Yeshiva Faculty Scholar's Lexicon Set to Revolutionize Field of

Biblical Study

 

By: Zev Eleff

 

After eight years of diligent research, distinguished Yeshiva

College Associate Professor (non-tenured) Hayim Tawil will be

releasing a Biblical Hebrew and Akkadian Comparative Lexicon to be

published by CDL Press within the next month. The Lexicon, which

will be the first of its kind to focus on the comparative study and

interpretation of Akkadian, Aramaic and Hebrew languages, is seen

by many scholars within the field as a groundbreaking intellectual

and spiritual endeavor.

 

"Professor Hayim Tawil's Lexicon is on the same level as Jastrow or

any top-caliber work," said Yeshiva Hebrew Department Chair,

Professor Samuel Schneider while listing many of the acclaimed

Semitic grammarians who have hailed Tawil's revolutionary opus. "He

is known as a top scholar in his field and deserves the highest of

praises for the places he is taking his particular area of study."

 

"[Professor Tawil's] work will be of major importance to the

studies of the Bible," wrote the late Brandeis University Professor

and noted scholar, Dr. Nahum Sarna. "It is obviously impossible

today to study Biblical Hebrew successful without knowledge of

Akkadian, and [Professor Tawil's] forthcoming Lexicon should be

particularly important to all students."

 

Other Semitic experts such as Union Theological Seminary Professor

Emeritus, Dr. George Landes applauded Tawil on his labors as he

viewed the project's importance from its earliest stages. "I want

to encourage your continuing efforts," commended Dr. Landes in a

letter of recommendation of Tawil's work. "I hope that, like Moses,

you will be able to see the 'Promised Land' of your work's

completion, with your sight unimpaired and your vigor unabated."

 

Structurally, the Lexicon, which features over 1,000 entries,

involves a direct comparison of Akkadian, Biblical Hebrew and

Biblical Aramaic. Tawil's central thesis states that unmediated

comparison can assist in explicating otherwise difficult biblical

lexemes and idioms. The assumption behind this thesis, as Tawil

conveys in the Lexicon's introduction, is that Akkadian

lexicography is further advanced than its Hebrew counterpart.

 

The Lexicon will aid both students and premier scholars in several

areas of research. In particular, the work aims at uncovering

meanings for Hebrew words that eluded clear definition in specific

contexts and to propose nuances for Hebrew words suggested by

similar Akkadian usages. In addition, Tawil's work attempts to

illuminate idioms from related expression in Akkadian, to correct a

certain understanding of Hebrew words and expressions in light of

their Akkadian equivalents, and to shed insights Akkadian

literature may have on interpreting difficult Biblical Hebrew.

 

Tawil was born in Jerusalem to Yemenite Jews. His

great-grandparents had imigrated to Israel in 1899, making Dr.

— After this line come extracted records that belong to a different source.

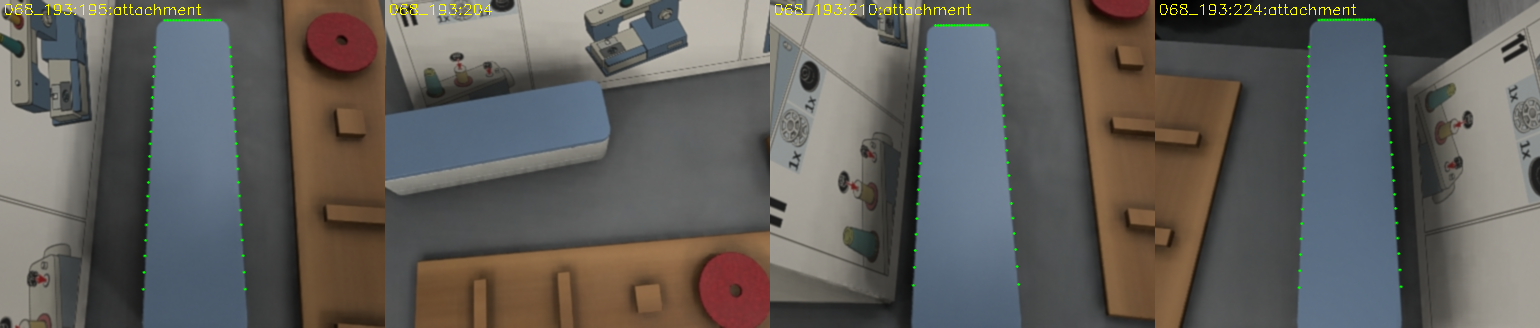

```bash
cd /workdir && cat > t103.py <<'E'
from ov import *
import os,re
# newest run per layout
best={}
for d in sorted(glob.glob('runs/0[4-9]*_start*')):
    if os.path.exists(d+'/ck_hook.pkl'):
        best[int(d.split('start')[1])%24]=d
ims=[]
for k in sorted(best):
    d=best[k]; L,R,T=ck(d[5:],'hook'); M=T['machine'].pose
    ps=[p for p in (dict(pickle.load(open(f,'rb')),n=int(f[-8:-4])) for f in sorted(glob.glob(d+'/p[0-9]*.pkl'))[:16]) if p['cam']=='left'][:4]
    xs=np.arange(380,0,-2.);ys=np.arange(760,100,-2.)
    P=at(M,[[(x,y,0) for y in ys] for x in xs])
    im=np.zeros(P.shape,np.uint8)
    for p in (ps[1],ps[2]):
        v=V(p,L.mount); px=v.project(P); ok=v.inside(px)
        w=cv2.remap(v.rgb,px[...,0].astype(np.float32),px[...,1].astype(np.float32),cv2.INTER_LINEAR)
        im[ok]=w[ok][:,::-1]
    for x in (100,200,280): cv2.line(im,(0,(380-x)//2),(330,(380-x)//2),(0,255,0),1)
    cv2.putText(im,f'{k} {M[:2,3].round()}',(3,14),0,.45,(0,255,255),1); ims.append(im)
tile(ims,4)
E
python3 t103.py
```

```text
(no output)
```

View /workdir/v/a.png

Tawil a third generation sabra. Tawil proved to be a gifted student

before serving in the Israeli Defense Force as a paratrooper in the

Golani Twelfth Battalion. After the army, Tawil spent the ensuing

two years at Hebrew University but decided that in order to better

pursue his area of interest, Assyriology, to relocate to the United

States where a broader range of scholarly venues would allow him to

study Assyriology at a more intense level. Professor Tawil would go

on to earn a PhD from Columbia University.

 

Fellow Yeshiva College faculty member and Semitics scholar, Dr.

Richard White credited Tawil's mentor for providing him with the

opportunity to rise in the academic world. "What one must bear in

mind about Professor Tawil's scholarship is the rigor of the

training that he went through. He was a student of Moshe Held,

whose approach to the Semitic languages was that of a scientist,"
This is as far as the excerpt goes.